Cyber Sécurité · 2 min read · Feb 09, 2026

Des hackers chinois et russes ont tenté de s'introduire dans les secrets top secrets des futurs sous-marins de l'Australie

Des hackers chinois et russes ont tenté de voler des plans top secrets de sous-marins futuristes en construction pour la Marine australienne

L’espionnage cybernétique est le nouveau mantra des pays. Chaque pays le fait et la Chine et la Russie ne font pas exception. Des espions chinois et russes ont tenté à plusieurs reprises de s’introduire dans les détails top secrets des futurs sous-marins de l’Australie en construction dans l’usine de sous-marins à Kiel, en Allemagne.

Selon The Australian, des espions cybernétiques de Pékin et de Moscou auraient mené des cyberattaques répétées ces derniers mois. Les tentatives de piratage visaient les constructeurs de sous-marins en Allemagne, en France et au Japon qui soumissionnent pour le contrat de 20 milliards de dollars pour construire la nouvelle flotte. Les soumissionnaires détiennent des informations hautement sensibles sur les exigences techniques de la Marine royale australienne pour ses sous-marins de nouvelle génération.

Après que les attaques de piratage répétées aient été remarquées, les soumissionnaires ont changé pour des livraisons en main propre des informations les plus sensibles. Manfred Klein, responsable de campagne pour l’Australie de TKMS en Allemagne, a déclaré dans le chantier naval de sous-marins de l’entreprise dans le port allemand de Kiel : « Nous avons environ 30 à 40 tentatives de (piratage) par nuit, c’est ce que disent nos informaticiens. »

M. Klein a déclaré que les cyberattaques étaient toutes dirigées vers l’usine de sous-marins à Kiel et sont survenues à un moment où le chantier naval avait une équipe de 120 personnes finalisant son design pour le futur sous-marin australien.

« Le gouvernement australien en a parlé avec nous, et ils pensent que c’est significatif », a déclaré Jim Duncan, membre du conseil d’administration de TKMS Australia, qui aide à préparer l’offre allemande.
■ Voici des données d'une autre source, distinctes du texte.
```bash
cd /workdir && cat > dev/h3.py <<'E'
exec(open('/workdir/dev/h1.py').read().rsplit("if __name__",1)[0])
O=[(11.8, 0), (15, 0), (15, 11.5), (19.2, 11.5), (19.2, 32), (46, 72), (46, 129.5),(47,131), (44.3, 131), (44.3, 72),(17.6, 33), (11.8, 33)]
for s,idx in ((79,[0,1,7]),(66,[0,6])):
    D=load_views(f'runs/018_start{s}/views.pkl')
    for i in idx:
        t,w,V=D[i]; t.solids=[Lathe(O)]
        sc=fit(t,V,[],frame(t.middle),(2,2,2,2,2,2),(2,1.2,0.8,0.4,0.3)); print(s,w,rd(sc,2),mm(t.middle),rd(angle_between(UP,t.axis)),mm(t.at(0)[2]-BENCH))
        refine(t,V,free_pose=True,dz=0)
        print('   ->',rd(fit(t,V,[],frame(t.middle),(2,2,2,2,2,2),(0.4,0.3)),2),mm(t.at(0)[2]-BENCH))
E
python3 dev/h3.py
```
Le président de TKMS Australia, John White, a déclaré que l’espionnage industriel tenté était à prévoir sur un projet de défense aussi sensible et important. « Ils essaient de s’introduire dans les communications de tout le monde », a déclaré Dr White. « L’espionnage et les violations de la sécurité… vous supposez simplement que cela se produit. Tout le monde est dans ce jeu. C’est un domaine dans lequel les gens jouent. Nous ne soupçonnons personne, nous soupçonnons tout le monde. »

TKMS a refusé de dire quels pays étaient derrière les tentatives de piratage, mais les trois soumissionnaires étrangers croient en privé que la Chine est à l’origine de la poussée pour obtenir des informations sur le projet de sous-marins. D’autres rivaux stratégiques, y compris la Russie, sont également soupçonnés de tentatives de piratage récentes et il est également possible que les trois soumissionnaires pour le contrat lucratif cherchent à espionner les uns les autres.